Aviation industry officials say they were given no advance notice of the plan, and Ontario Transportation Minister Glen Murray said he was caught off-guard.
Murray, who was on hand for the park’s soil turning, said in an interview that he had just finished thanking Flaherty publicly at the event when the airport bombshell landed.
“They announced they’re proceeding with the Pickering airport in some fashion without great clarity, without any heads-up, without any kind of consultation with us, which makes it hard to work together,” he said, adding that Ottawa is “blindsiding” the province.
In an email to the Star, Flaherty disputed Murray’s claim of being ambushed on the airport announcement.
“Minister Murray is mistaken. He should check with his officials, because for more than a week documents have been going back and forth with respect to the airport and the lands to be used for the park,” Flaherty said.
“He is not up to date on what is going on in his own government,” he said.
The Pickering lands, which include more than 7,500 hectares expropriated in 1972 for an airport, would be carved up into three sections, though no specific breakdown was given.
In his remarks, Flaherty referred to the looming closure of the Buttonville airport as well as a needs assessment study conducted by Transport Canada, released in 2011, that said the region will outgrow Pearson as well as secondary airports in Hamilton and Waterloo by 2027 at the earliest, and possibly as late as 2037.
Flaherty also noted that the Pickering airport, 56 kilometres from downtown Toronto, will fit in nicely with plans to expand the toll Highway 407 eastward to Highways 35 and 115.
But aviation analysts argue another airport simply isn’t needed at this time.
“It’s a dumb idea. There is no demand for that airport,” said Fred Lazar, a business professor at York University. “If there was the demand, Hamilton would be a thriving airport.”
Even though many cities around the world, such as New York and London, have several airports within their metropolitan areas, Lazar argued the Greater Toronto Area doesn’t have the population base. Plus, airlines would be reluctant to split services and operations between Pearson and Pickering.
“The market is just not there to support it,” he said. “I don’t think Pearson will be at capacity in 2027.”
Pearson spokesman Scott Armstrong said the airport handled 35 million passengers last year, up 4.4 per cent from a year earlier, and there were 433,000 takeoffs and landings, up 1.2 per cent.

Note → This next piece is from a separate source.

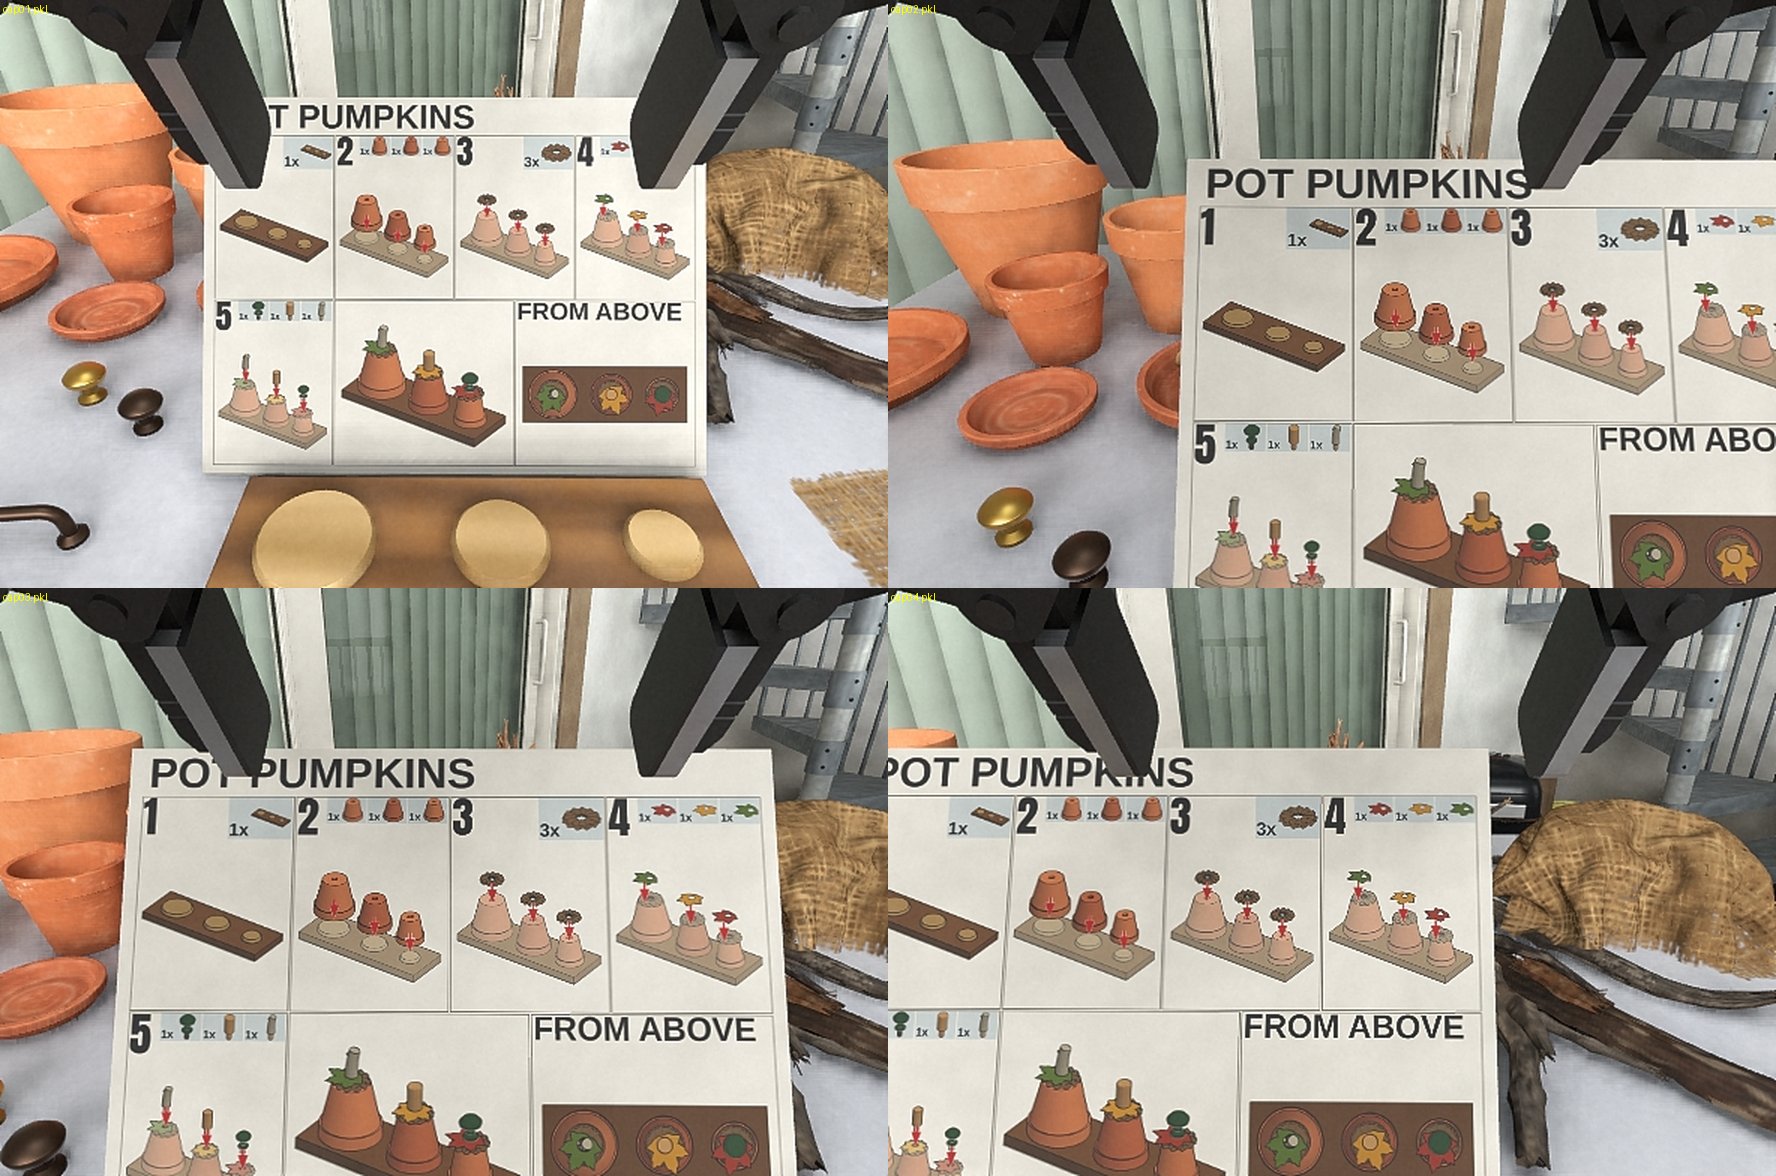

“Over the next 15 or 20 years, we could get to 60 million passengers, but long-term planning is far from an exact science,” Armstrong said, adding that Pearson is focused on using its existing infrastructure before considering any additional projects, though it can build a sixth runway if needed.
Armstrong said Pearson, which operates as a not-for-profit private company, is still growing, adding new carriers, including Russia’s Aeroflot and EgyptAir this month alone.
By contrast, the three main New York area airports handled more than 120 million passengers last year.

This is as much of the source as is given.